Хлопок. Непривычно. Обычно звучит эхо, а теперь только хлопок. Быстро как-то. И что теперь? Свет в конце тоннеля? Чистилище? Разговор с Богом? Что за голоса?..
  - На связи. Да. Очередной от вас свалился сюда. Что? Нет, что вы, иначе не звонил бы Вам. Что? Нет. Нет. Да говорю же, что нет! Угу… Понял. Хорошо, выполняю.
Темнота стала теснее. Я понял, что мои глаза закрыты, и я открыл их. Передо мной кабинет, я стою посередине, повернут к столу, а за столом мужчина приятного вида, в ухоженном костюме и начищенных туфлях. Он смотрел на меня несколько секунд, а потом спросил:
  - Это вы?
  Вопрос поставил меня в тупик.
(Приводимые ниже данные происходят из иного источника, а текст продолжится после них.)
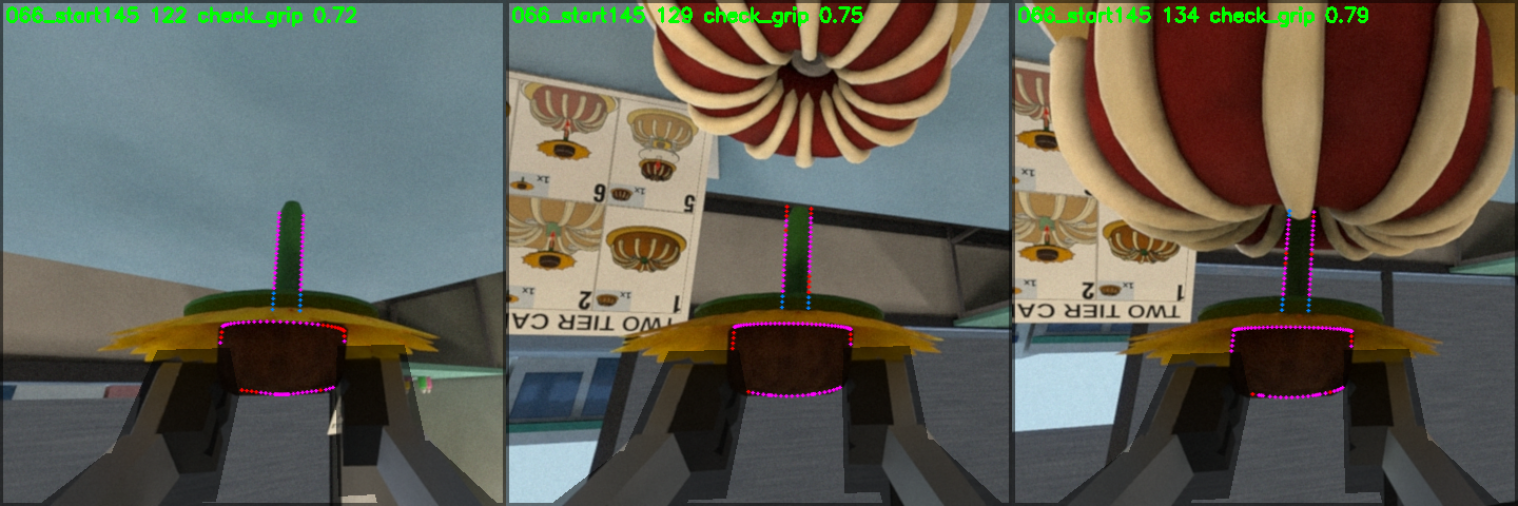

Впрочем, не больше, чем вся эта ситуация.
  - Я, - ответил, собственно, я.
  - Хорошо. Вы, значит, новоумерший? – поинтересовался мужчина.
  - Вроде того. Хотя, признаться, чувствую себя гораздо лучше, чем таковому полагается.
  - Вам вообще не полагается, - дежурно сказал он.
  - Не уверен, но соглашусь.
  - Итак, что же Вы намерены делать дальше?
  - Простите, я не очень Вас понимаю… - искренне удивился я.
  - Ну, Вы же ведь готовили себя как-то к тому, что будет «за гробом»? Реинкарнация там, нирвана, небытие… что там еще…
  - Честно говоря, я об этом не очень много заботился при жизни…
  - Что ж, это печально. А теперь? Куда бы Вы хотели попасть?
  Я задумался. Для меня такой вопрос был неожиданным. Бабушка всегда мне говорила: «Не греши, а то в Ад попадешь», и никто мне никогда не говорил: «Греши , не греши - все одно, на том свете определишься, что лучше».
  - Ну… я бы в Рай, наверное…
  - Как, опять?!
  - Что значит – опять?
  - Вы только что оттуда.
  Вот тебе и на…
  - Не шутите так, ради Бога…
  - Я не шучу. Вы пять минут как из Рая сюда.
  - Да нет же! Там дома, города, дороги… А в Раю-то, там сады, реки должны быть…
  - Уууу, батенька… Сады, помнится, вырубили еще лет тыщу назад. Холодно, понимаешь, было. Люди – они, понимаешь, не могут жить просто так. У них, как говорится, в крови прогресс и всякое такое. Вот тебе отсюда и высотки в Раю. Теперь у нас Рай – просто колония для сбыта с Земли излишней рабочей силы. Ну, ну, ты не удивляйся так… А то ты не знал, что люди где ни появятся, там сразу свое строят… Ладно тебе, не расстраивайся, что ты… Ну, хочешь, я тебе счастливый билетик дам? Отдохнешь, родишься в богатой семье, поживешь на славу? Что? Что ты говоришь? В небытие? Эх… что же поделать теперь с вами-то… Ну, в небытие так в небытие.